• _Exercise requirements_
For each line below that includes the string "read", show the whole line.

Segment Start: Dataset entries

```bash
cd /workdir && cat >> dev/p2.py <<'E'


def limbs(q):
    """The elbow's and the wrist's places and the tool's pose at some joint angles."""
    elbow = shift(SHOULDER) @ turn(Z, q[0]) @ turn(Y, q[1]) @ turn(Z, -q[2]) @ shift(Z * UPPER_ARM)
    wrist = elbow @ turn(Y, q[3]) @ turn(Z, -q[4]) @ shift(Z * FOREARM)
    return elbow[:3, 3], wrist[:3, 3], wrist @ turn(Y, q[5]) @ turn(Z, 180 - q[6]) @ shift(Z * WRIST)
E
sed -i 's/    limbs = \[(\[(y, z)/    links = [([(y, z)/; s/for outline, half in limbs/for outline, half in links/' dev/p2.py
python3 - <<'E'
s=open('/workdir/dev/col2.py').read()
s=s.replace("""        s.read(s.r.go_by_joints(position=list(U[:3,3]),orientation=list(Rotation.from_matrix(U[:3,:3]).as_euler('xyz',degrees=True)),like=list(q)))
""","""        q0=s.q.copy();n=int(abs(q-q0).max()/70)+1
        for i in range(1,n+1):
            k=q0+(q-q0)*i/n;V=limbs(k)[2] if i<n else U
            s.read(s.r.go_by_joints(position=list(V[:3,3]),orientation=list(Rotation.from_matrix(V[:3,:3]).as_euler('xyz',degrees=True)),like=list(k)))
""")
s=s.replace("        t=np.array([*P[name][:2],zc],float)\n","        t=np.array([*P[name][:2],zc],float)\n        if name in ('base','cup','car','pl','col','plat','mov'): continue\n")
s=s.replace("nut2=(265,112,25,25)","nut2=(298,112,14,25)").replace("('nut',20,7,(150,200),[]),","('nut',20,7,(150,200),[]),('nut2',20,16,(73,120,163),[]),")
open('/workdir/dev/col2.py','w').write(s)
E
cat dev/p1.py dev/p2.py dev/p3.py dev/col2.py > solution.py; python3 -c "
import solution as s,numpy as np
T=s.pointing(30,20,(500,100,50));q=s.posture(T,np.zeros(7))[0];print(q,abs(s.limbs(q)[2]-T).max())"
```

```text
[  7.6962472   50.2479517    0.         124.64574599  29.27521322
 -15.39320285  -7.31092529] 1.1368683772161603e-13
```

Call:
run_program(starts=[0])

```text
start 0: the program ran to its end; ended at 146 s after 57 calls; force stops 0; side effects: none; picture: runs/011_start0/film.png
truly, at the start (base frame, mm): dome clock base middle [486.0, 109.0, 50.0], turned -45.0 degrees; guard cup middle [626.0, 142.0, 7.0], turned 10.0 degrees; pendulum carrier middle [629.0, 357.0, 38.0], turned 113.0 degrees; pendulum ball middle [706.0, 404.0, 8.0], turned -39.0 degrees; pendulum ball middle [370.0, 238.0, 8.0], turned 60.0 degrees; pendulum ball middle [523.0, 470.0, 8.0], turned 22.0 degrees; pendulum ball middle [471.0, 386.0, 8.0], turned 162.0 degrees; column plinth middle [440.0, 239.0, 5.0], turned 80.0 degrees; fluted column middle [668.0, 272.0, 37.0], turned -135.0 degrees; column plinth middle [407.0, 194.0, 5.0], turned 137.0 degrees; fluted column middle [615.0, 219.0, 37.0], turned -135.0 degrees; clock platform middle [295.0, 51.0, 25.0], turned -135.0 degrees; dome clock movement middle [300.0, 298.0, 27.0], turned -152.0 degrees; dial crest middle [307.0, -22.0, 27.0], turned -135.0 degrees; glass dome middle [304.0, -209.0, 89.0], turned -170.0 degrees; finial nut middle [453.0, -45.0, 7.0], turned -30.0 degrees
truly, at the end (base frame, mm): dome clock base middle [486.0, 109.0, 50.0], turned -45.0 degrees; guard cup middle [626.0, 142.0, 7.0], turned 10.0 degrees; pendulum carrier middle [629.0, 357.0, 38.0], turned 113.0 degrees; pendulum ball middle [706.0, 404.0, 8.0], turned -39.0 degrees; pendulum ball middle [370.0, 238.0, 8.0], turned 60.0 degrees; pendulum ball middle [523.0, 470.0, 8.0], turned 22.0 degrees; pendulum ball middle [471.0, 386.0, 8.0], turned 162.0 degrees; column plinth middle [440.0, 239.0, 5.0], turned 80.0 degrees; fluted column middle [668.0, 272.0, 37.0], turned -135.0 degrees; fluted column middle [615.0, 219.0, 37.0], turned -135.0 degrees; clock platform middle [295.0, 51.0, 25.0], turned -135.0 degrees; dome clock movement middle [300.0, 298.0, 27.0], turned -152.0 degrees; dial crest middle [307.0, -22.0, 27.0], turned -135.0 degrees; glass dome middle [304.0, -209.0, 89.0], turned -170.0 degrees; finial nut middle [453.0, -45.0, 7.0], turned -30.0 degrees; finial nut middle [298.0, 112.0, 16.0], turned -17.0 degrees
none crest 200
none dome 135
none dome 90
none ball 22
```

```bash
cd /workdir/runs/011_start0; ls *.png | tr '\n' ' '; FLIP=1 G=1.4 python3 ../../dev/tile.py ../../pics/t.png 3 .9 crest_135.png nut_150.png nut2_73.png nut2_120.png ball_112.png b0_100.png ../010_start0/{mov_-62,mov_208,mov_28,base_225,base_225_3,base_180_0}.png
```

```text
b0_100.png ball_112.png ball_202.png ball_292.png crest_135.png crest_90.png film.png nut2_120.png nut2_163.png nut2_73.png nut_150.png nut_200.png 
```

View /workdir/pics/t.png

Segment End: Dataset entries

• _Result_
s=open('/workdir/dev/col2.py').read()
s=s.replace("""        s.read(s.r.go_by_joints(position=list(U[:3,3]),orientation=list(Rotation.from_matrix(U[:3,:3]).as_euler('xyz',degrees=True)),like=list(q)))
            s.read(s.r.go_by_joints(position=list(V[:3,3]),orientation=list(Rotation.from_matrix(V[:3,:3]).as_euler('xyz',degrees=True)),like=list(k)))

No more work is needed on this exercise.